Tuesday 28 March 2006

Barbecue


Here's a thing - there is something I have no opinion on - barbecues. Not the kind where you go and eat slightly charred meat in your friend's garden whilst another friend sets fire to her hair and yet another arrives not having eaten all day and the first friend, who really really knows what she's talking about, you can trust me on this says to the third friend,
'Don't smoke that dope because you always always go white and pass out,' and he does anyway, goes white and looks like he might faint and then the first friend who really really knows what she's talking about tries to get him to eat a sweet and he refuses and then throws up in the street. No, not that kind of barbecue at all, I mean the apparatus that you cook on.

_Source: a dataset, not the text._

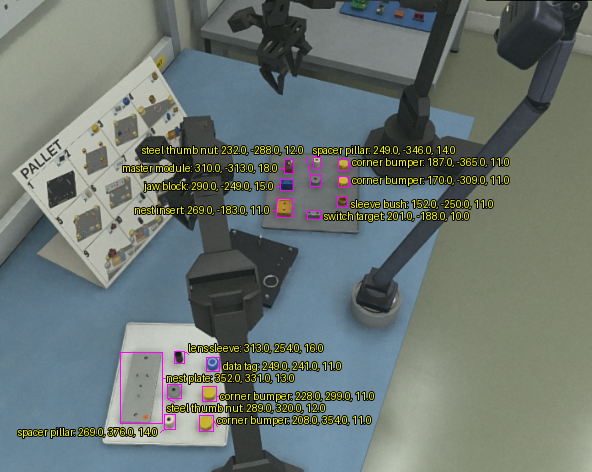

A couple of years back I used to have an opinion on barbecues. My opinion was that they should hold charcoal. The British barbecue is about the charcoal and the summer and the messing around in the garden for the whole afternoon and the smoke getting in the eyes until you've had so much to drink it doesn't matter anymore. Yes, the first time you smell those charcoals, that's summer.

When I first ate barbecue here I didn't get it. What, I wondered, was the point of having a barbecue without the fuss and the charcoal flavour. I imagine I wondered this loud enough for everyone to hear, that has been known to happen.
The answer is that it's a very good method of cooking and one that Canadians indulge in all year round. And then I got totally used to that and I don't think of it as being one versus the other, I see them as two separate activities.

So now we need a new barbecue. This isn't as simple as buying a disposable table top one from Sainsburys.
We went to Rona (like Homebase) and looked at a number of them. They have different levels and add-on bits, extra burners, shelves, cutting boards, covers. Fortunately, I don't need to have an opinion, I can leave that to Kevin who is going to do the cooking on it anyway and who knows what is good and what ain't.

Whilst I was in Rona, I learned a new French word. Not because there are wandering jongleurs who hang out in DIY shops feeding you a word for the day, not even stray voyageurs, no, simply everything in Canada has to be labelled in both languages. Thus I discovered when looking for sandpaper that the French word for sanding is ponçage. I haven't even bothered to check whether this is just the Québecois word for it, nope, I have just taken this word into my vocabulary. Fancy a bit of ponçage? Doing it yourself? Why not try ponçage? Rough or smooth ponçage? Oh my goodness, in this case, a word is worth a thousand words. I wonder if you can barbecue and do a bit of ponçage at the same time. In Rona though, you do at least get free popcorn with your ponçage. Hot and salty.

What a good thing for the French that whilst I have no opinion on barbecues, I am willing to take time out from my busy schedule to evaluate words in their language, and be most proactive about promoting them.
Ponçage - I wonder if M. Chirac does it, what he wears and where he does it.

4 comments:

Anonymous said...

well, first of all there's the spelling, yeah, the British re the Canadian spelling. Barbecue is something I have never spelled. I would say barbeque. When they came into fashion, whenever that was -- the seventies, maybe, they were always barbeques, whether they had brickettes or not.
secondly I'l like to mention that certainly not all Canadians do barbeques all year. Only on the West Coast, my dear. Difficult to barbeque in six feet of snow and right now everywhere in Canada, EXCEPT the West Coast, there are piles of snow and very cold temperatures where you would freeze your proverbial ass if you decided you wanted to barbeque on the sundeck or the back yard or whatever.

Anonymous said...

I have many memories of my father grilling ribs in nearly 6 feet of snow, after I had been put to work clearing a path of course. Those were the days of the natural gas push in Ontario. You would get a discount in service if you had three things changed to gas. Number 3 was the BBQ (just to throw in the american simplistic spelling).
-kevin

Anonymous said...

Thanks for your comment, Kevin. Naturally, there were fanatics everywhere. But I left Ontario in 1970, when BBQ's (I agree with that spelling incidentally) were not as big as they became later on. So I was not able to see what people in the East did in winter with regard to BBQs. So I shouldn't have been so eager to blare my trumpet. Sorry.

Anonymous said...

We have indoor barbies! (going for the Aussie spelling)Disposable things from the garage, stick them in the fireplace and the smoke goes up the chimney. Blinding! Although hair burning, falling through tables or heirloom hydrangeas, inappropriate drug use and vomiting are pretty much traditional here.